Es ist die Schankgenehmigung zu beantragen, eine amtliche Erlaubnis für Veranstaltungen auf öffentlicher Fläche einzuholen. Der Hänger für den Umzug muss zum TÜV. Der Umzug nutzt eine Kreisstraße, was das Landratsamt auch genehmigen muss. Als Veranstalter muss der Verein mit der Musik-Verwertungsgesellschaft GEMA einen Vertrag schließen. Es muss Material zum Kranzbinden eingekauft werden, und so weiter.
All dies, sagt Hanna Stumptner, bevor die ersten Getränke bestellt werden. Wie jedes Jahr braucht man auch vom Sportclub dessen mobile Bar. Der SCO leiht, so Stumptner, den Burschen und Madli auch den Boden für die Barhütte.
Um dies alles zu organisieren, treffen sich die jungen Leute regelmäßig in ihrem Vereins-Bauwagen, der übers Jahr draußen am Geyer-Bierkeller steht, nun aber am Kerwasplatz parkt.
Madli in der Unterzahl
Hier wird zum Beispiel auch besprochen und entschieden, wer mit wem den Betz raustanzt. Nicht ganz so einfach, denn es sollen ja alle mittanzen, und im Verein sind die Madli in der Unterzahl. Aufgabe der Burschen, Partnerinnen für den Tanz am Kirchweih-Montag, abends ab 19.15 Uhr, aufzutreiben. Und natürlich ist der Wagen auch Schauplatz der Geheimgespräche, welcher Kerwasbaum im Umland Ziel eines Oberreichenbacher Rindenschäl-Angriffs werden könnte.
Während sich die Nordwand der Bar-Hütte beim Verschrauben mit dem Westgiebel etwas sträubt, Zimmerermeister Heiko Kurzmann und drei der Burschen sich heftig mühen – "manchmal klappt’s gleich und manchmal ist’s halt verzwickt" – laden andere schon mal die Kühlschränke ab.

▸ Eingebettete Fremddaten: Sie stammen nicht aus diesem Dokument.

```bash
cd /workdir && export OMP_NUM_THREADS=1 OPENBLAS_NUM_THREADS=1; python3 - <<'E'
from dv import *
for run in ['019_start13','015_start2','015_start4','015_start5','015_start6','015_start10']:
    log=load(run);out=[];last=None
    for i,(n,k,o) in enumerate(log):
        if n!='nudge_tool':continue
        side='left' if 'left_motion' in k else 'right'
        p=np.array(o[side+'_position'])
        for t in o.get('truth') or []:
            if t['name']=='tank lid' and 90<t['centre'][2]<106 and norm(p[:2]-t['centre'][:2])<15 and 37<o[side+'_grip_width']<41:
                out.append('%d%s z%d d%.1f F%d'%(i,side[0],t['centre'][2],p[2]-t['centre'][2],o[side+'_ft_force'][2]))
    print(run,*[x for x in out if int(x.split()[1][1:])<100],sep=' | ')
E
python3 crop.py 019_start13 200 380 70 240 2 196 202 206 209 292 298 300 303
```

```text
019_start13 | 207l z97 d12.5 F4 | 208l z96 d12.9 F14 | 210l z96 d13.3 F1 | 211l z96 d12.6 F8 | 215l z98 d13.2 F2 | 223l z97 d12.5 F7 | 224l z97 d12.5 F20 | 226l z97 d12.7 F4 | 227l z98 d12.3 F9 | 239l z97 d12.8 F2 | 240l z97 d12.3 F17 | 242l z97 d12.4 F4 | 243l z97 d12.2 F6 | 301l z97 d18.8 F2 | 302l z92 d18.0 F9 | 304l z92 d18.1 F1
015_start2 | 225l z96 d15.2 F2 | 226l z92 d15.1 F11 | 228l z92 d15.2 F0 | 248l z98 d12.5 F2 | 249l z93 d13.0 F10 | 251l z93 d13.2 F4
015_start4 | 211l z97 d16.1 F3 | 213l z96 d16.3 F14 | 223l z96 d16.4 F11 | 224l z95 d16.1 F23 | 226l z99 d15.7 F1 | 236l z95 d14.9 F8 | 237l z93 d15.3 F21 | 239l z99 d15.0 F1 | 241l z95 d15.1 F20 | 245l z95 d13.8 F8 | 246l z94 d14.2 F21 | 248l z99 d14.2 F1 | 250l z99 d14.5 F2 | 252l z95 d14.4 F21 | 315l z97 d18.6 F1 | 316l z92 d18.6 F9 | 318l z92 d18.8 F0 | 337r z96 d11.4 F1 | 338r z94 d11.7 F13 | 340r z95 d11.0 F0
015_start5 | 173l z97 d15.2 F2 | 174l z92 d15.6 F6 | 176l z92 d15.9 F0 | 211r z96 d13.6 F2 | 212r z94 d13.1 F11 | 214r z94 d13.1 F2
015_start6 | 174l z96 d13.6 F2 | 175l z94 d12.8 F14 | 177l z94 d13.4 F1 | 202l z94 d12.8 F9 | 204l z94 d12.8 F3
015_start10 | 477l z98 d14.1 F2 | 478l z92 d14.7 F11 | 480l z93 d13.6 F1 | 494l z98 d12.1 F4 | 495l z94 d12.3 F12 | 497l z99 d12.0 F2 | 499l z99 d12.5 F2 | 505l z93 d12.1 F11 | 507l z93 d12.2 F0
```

Bis weit in den Nachmittag werden sie wohl zu tun haben, sagt Hanna Stumptner und nimmt schon mal auf, wie viele Bratwurst-Weggla jeder haben möchte zu Mittag.
Der öffentlichkeitswirksame Einsatz beginnt am Freitag. Um 18 Uhr besuchen die Burschen und die Madli den Kirchweih-Gottesdienst. Anschließend sind die Ortsburschenspiele dran, abends ist Barbetrieb.
Zwei Bäume werden aufgestellt
Am Samstag wuchten sie beide Bäume, den großen und den kleinen, hoch, am Sonntag um 13.30 Uhr startet der Umzug. Der Kirchweihmontag beginnt mit dem Frühschoppen in der Brauerei Geyer mit dem Quetschn-Klaus und endet um 19.15 mit dem Betzntanz.
Strapaziös, vor allem, weil man auch ab Samstag den Kirchweihbaum bewachen muss. Trotz einiger Versuche auswärtiger Burschen hat der Oberreichenbacher Baum bisher immer seine Rinde behalten, sagt Hanna Stumptner.